Clair disse enquanto colocava a neta na enorme cama delicadamente e a cobriu com o seu cobertor preferido, que segundo ela, a protegia de todos os males. Manuela era uma criança muito ativa e praticamente pulava o dia inteiro. A avó não conseguia entender como ela não chegava caindo de sono a essas horas.

-Me conta uma historinha por favor, vovó. -A criança pediu com aquele olhar de "cachorrinho pidão".

-Está tarde meu amor, você já deveria estar dormindo a uma hora dessas! -Tentou convencê-la de deixar a história para outro dia, mas como conhecia muito bem a neta que tinha, sabia que era em vão.

-Vai ser rapidinho, estou cansada, vou dormir como um anjinho... -A pequena imitou um bocejo e Clair não conseguiu segurar uma risadinha. Manu era a cópia fiel dela mesma, e isso a enchia de orgulho, talvez por isso, fosse tão boa quanto ela, algum dia.

-Tudo bem, você ganhou, mas não conte nada aos seus pais, senão eles irão me colocar de castigo! -Percebeu que os olhos da pequena se arregalaram diante da declaração, a inocência no seu estado puro.

-Eles podem fazer isso, vovó? -Perguntou assustada.

-Não meu anjo, eu estava brincando. Agora, que história quer ouvir? -Apesar de já saber a resposta, Clair quis tentar a sorte.

-Conta a da princesa unicórnio. -Pediu.

-Não quer que conte outra, querida? Já escutou essa história tantas vezes, já deve conhecê-la de cor e salteado! -Tentou mais uma vez, sem sucesso.

-Não vovó! Ela é curtinha, não vai demorar nada.

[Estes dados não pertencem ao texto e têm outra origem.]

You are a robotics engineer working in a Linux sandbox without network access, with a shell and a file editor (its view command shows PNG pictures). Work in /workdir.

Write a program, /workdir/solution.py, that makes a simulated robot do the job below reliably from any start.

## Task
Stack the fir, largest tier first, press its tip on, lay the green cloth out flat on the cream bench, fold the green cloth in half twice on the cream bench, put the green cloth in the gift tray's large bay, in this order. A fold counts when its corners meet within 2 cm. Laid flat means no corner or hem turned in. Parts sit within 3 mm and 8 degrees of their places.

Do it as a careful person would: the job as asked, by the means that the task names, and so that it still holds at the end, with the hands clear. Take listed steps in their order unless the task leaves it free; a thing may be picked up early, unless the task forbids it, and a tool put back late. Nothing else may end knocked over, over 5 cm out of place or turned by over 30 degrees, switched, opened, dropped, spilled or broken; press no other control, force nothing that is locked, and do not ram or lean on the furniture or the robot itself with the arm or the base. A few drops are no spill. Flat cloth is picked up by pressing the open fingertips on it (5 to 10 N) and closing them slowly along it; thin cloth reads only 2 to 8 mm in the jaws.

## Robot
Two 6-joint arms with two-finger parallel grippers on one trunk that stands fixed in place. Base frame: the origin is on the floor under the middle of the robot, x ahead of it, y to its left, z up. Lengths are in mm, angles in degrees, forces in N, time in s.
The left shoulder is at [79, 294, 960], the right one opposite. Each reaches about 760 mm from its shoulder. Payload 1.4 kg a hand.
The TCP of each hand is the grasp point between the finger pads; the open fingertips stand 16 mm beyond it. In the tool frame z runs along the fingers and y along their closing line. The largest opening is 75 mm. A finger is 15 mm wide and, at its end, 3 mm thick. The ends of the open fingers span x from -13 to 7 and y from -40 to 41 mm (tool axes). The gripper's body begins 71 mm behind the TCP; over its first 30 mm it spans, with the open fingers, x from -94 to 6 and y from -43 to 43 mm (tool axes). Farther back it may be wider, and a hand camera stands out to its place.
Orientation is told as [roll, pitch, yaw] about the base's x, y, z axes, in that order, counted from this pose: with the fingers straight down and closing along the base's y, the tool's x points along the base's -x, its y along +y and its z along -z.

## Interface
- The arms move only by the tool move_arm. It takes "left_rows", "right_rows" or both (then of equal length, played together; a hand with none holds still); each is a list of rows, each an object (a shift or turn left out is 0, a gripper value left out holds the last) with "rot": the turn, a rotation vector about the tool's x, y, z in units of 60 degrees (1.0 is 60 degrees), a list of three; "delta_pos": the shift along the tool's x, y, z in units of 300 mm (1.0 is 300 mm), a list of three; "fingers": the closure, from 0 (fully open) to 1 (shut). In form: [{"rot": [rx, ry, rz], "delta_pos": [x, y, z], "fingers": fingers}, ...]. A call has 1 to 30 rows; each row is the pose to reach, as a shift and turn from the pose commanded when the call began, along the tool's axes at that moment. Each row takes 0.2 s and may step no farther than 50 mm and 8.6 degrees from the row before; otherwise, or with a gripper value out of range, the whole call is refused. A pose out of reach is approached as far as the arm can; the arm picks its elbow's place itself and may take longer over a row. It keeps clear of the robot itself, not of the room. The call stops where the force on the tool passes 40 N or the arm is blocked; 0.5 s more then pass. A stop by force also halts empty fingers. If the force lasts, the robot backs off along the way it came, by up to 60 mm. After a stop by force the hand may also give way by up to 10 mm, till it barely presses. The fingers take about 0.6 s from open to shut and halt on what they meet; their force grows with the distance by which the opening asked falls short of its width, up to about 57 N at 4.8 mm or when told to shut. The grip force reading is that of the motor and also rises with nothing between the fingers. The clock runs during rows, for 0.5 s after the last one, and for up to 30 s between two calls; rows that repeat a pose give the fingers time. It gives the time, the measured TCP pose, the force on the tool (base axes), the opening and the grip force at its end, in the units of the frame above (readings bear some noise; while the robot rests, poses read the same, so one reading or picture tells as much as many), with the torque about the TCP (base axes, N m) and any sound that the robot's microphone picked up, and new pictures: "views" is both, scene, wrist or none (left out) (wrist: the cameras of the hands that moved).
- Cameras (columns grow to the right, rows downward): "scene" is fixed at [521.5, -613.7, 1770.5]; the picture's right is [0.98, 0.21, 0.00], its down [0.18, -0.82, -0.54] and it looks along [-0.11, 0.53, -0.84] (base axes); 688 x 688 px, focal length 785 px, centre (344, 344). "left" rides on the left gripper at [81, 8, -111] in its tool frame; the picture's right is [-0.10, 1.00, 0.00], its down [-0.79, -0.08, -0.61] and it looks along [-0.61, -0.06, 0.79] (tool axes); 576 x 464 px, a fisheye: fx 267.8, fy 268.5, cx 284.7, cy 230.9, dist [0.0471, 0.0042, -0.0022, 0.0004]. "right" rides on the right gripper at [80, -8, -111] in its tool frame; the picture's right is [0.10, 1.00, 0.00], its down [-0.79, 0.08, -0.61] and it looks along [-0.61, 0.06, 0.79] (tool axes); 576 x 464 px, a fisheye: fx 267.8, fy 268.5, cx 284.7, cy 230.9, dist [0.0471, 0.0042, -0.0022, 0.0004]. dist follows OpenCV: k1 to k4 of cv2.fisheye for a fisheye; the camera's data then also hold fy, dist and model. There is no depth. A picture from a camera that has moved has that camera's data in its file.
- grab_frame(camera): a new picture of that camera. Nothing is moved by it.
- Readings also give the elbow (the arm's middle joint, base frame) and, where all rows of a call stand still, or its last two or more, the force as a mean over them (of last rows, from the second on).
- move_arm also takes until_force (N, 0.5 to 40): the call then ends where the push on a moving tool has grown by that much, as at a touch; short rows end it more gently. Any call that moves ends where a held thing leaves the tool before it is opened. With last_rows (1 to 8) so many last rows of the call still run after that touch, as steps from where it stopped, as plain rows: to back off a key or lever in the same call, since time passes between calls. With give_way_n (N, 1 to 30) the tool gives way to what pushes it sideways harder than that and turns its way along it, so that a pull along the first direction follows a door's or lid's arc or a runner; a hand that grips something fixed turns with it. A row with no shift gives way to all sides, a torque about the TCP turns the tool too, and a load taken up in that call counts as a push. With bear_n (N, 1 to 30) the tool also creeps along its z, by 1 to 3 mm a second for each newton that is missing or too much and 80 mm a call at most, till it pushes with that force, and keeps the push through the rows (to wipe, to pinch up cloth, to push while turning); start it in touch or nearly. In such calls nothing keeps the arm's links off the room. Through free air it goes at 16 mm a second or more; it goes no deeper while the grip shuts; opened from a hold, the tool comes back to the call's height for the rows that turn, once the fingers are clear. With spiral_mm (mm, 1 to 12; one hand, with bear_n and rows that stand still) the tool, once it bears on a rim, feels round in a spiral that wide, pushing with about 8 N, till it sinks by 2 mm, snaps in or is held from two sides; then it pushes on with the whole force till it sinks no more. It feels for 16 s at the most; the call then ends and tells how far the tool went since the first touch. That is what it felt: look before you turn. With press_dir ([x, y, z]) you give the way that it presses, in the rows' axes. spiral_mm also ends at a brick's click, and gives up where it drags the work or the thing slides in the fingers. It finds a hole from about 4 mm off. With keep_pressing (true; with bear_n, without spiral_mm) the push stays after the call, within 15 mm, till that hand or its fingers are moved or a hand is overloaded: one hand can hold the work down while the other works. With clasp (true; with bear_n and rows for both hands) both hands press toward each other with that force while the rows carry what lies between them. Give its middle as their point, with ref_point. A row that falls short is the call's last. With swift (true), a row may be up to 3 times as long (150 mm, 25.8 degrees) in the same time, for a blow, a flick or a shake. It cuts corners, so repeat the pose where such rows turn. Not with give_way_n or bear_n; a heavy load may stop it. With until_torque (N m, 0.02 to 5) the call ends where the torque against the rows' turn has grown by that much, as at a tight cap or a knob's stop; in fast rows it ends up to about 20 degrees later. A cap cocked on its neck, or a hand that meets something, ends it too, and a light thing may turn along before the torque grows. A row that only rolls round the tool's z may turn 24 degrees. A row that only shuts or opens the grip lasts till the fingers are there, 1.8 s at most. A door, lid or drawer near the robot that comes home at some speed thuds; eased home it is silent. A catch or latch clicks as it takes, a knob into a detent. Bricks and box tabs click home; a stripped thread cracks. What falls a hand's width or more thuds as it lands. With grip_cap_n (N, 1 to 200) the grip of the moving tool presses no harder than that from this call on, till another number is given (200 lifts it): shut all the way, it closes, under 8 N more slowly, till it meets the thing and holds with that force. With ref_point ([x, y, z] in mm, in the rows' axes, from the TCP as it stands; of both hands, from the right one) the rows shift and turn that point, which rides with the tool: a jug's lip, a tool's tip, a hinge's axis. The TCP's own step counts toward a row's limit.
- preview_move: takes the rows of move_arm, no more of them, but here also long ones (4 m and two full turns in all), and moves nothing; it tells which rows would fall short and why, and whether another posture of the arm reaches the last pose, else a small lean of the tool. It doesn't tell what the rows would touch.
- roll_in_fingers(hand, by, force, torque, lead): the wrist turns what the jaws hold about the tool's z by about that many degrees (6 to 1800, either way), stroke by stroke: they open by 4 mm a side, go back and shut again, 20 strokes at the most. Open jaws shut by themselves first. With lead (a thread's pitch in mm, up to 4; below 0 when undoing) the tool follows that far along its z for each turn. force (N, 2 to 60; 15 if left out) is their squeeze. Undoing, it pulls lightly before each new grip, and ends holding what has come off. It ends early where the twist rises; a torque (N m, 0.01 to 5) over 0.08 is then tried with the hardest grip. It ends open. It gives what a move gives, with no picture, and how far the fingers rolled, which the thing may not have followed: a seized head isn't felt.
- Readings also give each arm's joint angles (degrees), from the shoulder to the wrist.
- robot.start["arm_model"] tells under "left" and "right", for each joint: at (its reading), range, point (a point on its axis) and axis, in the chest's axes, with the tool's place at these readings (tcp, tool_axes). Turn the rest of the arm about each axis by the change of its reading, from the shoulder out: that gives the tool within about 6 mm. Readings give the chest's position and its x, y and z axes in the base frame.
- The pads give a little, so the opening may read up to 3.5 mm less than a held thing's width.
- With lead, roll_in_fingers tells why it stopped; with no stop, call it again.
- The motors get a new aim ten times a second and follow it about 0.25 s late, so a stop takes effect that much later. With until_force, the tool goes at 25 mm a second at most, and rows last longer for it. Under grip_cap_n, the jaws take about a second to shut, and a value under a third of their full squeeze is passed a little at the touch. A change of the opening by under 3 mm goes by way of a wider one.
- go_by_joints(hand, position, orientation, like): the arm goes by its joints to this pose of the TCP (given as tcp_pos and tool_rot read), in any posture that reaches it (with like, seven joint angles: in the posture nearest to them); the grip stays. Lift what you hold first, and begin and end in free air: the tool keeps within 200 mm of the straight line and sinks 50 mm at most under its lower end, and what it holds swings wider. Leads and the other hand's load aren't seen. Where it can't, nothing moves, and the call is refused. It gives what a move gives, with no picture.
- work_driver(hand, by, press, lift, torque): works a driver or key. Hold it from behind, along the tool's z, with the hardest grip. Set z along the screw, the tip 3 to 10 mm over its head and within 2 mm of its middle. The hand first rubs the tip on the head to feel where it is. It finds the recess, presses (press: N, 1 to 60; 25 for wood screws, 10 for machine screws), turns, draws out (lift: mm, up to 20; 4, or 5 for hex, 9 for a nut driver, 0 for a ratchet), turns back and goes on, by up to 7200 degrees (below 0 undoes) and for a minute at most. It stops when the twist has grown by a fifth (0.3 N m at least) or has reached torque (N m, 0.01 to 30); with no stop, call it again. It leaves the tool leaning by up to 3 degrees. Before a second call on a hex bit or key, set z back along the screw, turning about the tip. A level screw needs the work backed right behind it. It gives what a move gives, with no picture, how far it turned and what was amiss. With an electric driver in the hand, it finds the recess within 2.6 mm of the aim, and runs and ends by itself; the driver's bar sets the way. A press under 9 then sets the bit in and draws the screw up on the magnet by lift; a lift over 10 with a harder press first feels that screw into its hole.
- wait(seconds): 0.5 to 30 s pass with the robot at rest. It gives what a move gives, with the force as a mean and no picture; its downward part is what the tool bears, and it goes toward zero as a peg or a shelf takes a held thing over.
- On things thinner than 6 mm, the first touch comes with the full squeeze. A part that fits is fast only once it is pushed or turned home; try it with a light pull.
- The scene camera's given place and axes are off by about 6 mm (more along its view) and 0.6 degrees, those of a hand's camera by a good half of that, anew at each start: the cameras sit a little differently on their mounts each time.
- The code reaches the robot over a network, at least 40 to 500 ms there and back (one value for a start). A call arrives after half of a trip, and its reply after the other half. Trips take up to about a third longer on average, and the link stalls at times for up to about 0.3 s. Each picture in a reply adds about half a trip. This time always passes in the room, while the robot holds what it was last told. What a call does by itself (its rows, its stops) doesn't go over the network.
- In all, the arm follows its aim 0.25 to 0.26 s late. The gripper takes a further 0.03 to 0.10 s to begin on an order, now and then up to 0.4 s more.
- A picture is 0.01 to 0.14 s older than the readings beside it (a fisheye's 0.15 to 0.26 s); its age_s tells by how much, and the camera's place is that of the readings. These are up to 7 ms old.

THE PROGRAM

-Bom, se insiste, essa será a que contarei. -A senhora não entendia como uma criança com apenas oito anos de idade, poderia ser tão persuasiva, mas então imagens do seu passado vinha até sua mente, e tudo se explicava como em um passe de mágica. -A história se chama "A domadora de Unicórnios" -disse se sentando de maneira mais confortável na cama -e ela começa assim...

"Era uma vez, há muitos anos atrás, quando as criaturas mágicas ainda podiam transitar tranquilamente por este mundo, existiam algumas espécies que hoje tristemente já não são encontradas. Dentre elas, haviam macacos voadores, burros falantes, cavalos alados, duendes e mesmo que fosse rara, havia uma espécie que era temida e desejada ao mesmo tempo. Sua pele era iridescente e podia hipnotizar a mais pura das almas, até levá-la à loucura. Seu rabo e crina eram multicor e o mínimo toque era capaz de deixar uma pessoa fora do seu espectro por vários dias. Mas o mais perigoso de tudo era o chifre que enfeitava a cabeça do animal, bem no meio da sua fronte e era embebido em um veneno mortal, e uma só gota do veneno, tinha a força para derrubar a todo um exército. Por isso muitos os caçavam e tentavam ter o controle daqueles que agora conhecemos como Unicórnios..."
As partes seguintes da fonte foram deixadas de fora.